What impressed many of those awaiting the release of the National Education Technology Plan was that the real experts -- young people for whom technology is a dominant part of their everyday lives -- were consulted.

"Hire more people to keep the computers running, give us more bandwidth and less firewall, enable hookups from home, give the teachers more training and give us more computer classes," suggested one student. "Students should have laptops to do everything in class," said another. "We can type our homework, schoolwork, copy notes. We should not have to carry heavy books all day long and bring all of our books home." Added a third: Schools "could give technology classes to students and teachers because our teachers are falling behind the students, as they aren't good with computer programs and software."

Including the voices of the students drew high praise.

"It's very compelling," says Linda Roberts, director of the Office of Educational Technology during the Clinton administration. "You get the sense that they are really using technology and the Web and are adroit in terms of what they know and can do." Dan Pullen, state director of educational technology for North Dakota, agreed. "The report made a real effort to speak to the issues raised by the voice of the generation that's now in our schools."

The seventy-two-page report (plus vast Web offerings) very much addresses the concerns of students, whose observations were culled from a NetDay survey of almost 400,000 kids. Those issues include more computer and Internet access, better teacher training, less reliance on textbooks, and the need for ongoing maintenance and updates. As outgoing U.S. education secretary Rod Paige observed, "Education is the only business still debating the usefulness of technology. Schools remain unchanged for the most part, despite numerous reforms and increased investments in computers."

The EdTech plan, as it is known, includes an assessment of computer accessibility in schools as well as recommendations for making its title, Toward a New Golden Age in American Education: How the Internet, the Law, and Today's Students Are Revolutionizing Expectation, come true.

Recommendations for states, districts, and individual schools include improved teacher training, support for e-learning and virtual schools, stronger technology leadership, a move toward more digital content and away from reliance on textbooks, better use of broadband, and integration of data systems for such uses as online testing, understanding relationships between decisions, allocation of resources and student achievement, and tailoring instruction to individual students.

One of the major criticisms of the federal No Child Left Behind (NCLB) initiative has been that it fails to deliver the funds districts need to boost achievement. Some are particularly concerned that not enough additional funding is being made available to support technology-based solutions to the achievement gap. The new report recommends "innovative budgeting" and suggests several general strategies to help states and school districts pay for new technologies.

Though innovative budgeting may free up funds for some schools and districts, it may be impractical for many to apply, say observers.

"I would have to say that ambitious goals need some level of ambitious funding," responds Barbara Thalacker, administrator of the Education Technology Office for California's Department of Education. North Dakota's Dan Pullen says, "If you're going to make a major shift toward using high-quality technology resources to improve student learning and you're going to do it without major funding, you are going to have to make major changes. And that is very difficult."

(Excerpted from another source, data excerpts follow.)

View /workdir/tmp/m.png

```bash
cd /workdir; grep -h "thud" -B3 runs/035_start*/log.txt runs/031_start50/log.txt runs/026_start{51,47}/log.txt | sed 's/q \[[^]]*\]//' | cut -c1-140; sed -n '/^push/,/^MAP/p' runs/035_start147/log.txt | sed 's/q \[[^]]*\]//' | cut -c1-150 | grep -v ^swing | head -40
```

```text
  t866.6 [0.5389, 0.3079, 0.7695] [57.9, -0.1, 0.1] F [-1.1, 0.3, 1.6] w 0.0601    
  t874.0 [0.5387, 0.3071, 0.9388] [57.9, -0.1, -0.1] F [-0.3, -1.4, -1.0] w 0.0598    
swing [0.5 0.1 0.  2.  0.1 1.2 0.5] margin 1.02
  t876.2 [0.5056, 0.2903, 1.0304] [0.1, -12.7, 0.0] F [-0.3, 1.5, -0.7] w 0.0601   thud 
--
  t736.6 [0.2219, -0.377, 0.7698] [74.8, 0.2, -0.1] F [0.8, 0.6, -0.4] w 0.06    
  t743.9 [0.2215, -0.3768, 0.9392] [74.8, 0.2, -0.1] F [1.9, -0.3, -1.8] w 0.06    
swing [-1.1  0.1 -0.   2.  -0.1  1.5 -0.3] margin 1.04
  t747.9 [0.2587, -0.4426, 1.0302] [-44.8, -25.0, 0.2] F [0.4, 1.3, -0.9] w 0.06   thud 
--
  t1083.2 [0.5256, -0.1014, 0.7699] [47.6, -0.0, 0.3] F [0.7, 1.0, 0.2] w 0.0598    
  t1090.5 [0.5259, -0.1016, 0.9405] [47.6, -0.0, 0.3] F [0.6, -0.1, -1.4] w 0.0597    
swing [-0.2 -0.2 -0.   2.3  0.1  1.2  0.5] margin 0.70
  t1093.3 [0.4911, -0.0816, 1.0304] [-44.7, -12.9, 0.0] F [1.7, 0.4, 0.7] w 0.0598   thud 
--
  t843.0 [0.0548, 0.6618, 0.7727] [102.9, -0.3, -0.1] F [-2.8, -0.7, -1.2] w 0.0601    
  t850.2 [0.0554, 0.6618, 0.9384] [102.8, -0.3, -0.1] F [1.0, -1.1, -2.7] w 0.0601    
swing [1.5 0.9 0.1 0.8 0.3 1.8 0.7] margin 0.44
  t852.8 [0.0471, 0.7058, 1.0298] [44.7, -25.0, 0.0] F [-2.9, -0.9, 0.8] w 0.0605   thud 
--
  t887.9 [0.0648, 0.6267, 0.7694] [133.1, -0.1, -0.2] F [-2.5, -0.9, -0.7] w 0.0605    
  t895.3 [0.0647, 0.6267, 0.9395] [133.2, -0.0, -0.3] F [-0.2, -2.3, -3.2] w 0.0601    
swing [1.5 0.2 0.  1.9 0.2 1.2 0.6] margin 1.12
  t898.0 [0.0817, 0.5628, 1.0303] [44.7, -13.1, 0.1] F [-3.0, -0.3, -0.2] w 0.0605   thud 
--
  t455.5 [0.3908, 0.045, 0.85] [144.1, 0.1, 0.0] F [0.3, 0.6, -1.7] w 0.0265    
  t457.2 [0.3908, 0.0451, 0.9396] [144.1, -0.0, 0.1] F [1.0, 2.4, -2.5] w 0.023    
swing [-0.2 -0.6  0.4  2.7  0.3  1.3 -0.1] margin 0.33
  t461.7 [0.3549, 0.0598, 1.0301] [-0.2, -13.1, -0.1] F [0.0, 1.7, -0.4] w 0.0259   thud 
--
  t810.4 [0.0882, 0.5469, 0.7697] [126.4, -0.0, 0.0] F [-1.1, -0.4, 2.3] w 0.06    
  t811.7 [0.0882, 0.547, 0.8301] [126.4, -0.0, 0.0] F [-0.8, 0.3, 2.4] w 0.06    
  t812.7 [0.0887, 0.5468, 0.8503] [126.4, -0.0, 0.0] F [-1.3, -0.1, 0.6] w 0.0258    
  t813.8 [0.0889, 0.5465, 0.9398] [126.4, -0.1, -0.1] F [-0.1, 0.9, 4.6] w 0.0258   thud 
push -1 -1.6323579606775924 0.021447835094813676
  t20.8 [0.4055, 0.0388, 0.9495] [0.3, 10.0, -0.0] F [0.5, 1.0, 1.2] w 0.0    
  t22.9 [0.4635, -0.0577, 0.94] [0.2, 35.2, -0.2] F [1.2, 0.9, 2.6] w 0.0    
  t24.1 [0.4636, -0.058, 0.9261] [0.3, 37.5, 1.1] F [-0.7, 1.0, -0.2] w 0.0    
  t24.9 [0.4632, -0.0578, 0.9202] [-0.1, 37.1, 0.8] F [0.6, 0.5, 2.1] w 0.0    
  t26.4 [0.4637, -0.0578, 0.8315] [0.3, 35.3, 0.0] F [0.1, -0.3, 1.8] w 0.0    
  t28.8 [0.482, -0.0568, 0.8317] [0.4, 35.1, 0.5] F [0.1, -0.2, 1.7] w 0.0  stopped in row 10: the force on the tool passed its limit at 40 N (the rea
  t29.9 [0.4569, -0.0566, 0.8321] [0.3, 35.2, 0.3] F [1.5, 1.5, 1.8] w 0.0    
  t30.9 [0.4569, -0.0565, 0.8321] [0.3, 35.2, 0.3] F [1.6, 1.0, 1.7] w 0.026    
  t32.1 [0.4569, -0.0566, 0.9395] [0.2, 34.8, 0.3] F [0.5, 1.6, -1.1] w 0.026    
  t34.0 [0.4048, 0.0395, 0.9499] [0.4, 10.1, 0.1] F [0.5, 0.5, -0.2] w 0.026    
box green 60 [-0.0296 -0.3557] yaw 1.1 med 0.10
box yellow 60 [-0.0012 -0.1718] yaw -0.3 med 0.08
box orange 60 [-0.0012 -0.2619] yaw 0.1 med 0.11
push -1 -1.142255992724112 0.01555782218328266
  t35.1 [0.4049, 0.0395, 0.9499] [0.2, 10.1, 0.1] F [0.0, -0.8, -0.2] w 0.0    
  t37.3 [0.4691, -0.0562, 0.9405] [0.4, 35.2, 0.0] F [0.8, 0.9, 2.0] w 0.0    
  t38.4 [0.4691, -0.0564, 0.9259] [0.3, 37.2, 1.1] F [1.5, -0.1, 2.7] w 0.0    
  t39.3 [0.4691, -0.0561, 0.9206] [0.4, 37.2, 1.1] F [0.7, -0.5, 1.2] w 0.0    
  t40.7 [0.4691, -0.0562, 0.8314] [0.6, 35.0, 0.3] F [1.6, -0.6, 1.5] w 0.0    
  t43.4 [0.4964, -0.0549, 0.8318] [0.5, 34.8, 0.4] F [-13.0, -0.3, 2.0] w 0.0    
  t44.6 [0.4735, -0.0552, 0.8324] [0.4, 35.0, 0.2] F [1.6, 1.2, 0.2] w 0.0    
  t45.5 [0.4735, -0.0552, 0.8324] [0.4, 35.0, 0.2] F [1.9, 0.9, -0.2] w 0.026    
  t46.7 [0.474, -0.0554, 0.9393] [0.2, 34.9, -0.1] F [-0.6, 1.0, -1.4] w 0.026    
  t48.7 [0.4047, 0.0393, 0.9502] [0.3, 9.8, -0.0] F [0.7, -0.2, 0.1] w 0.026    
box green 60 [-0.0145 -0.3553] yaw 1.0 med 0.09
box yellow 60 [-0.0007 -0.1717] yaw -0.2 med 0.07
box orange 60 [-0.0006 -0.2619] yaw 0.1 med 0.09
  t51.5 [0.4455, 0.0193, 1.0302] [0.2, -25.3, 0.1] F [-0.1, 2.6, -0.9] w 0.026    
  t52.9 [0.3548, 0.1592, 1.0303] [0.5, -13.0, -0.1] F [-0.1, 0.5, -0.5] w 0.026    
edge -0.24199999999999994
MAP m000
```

"The argument about redistribution of funds is an important argument to make, but in some districts, there is nothing to redistribute," adds Linda Roberts, the former federal educational-technology director.

Still, she, as well as Pullen and Thalacker, praise the report overall and see it as an important element in bringing the kind of technology and technology training to schools that they need. It shows policymakers and teachers what is being done -- from Maine's and Henrico County, Virginia's laptops for all student programs to Florida's Virtual School -- and what can be done. It also speaks, as Thalacker puts it, for "a unified effort across the nation." Both state directors said they would use the report as a blueprint for their own state technology plans.

"I hope that this report becomes a catalyst for a renewed and very deliberate investment in technology that supports education, and particularly teaching and learning," says Roberts. "It's very possible this could happen."

Diane Curtis is a veteran education writer and former editor for The George Lucas Educational Foundation.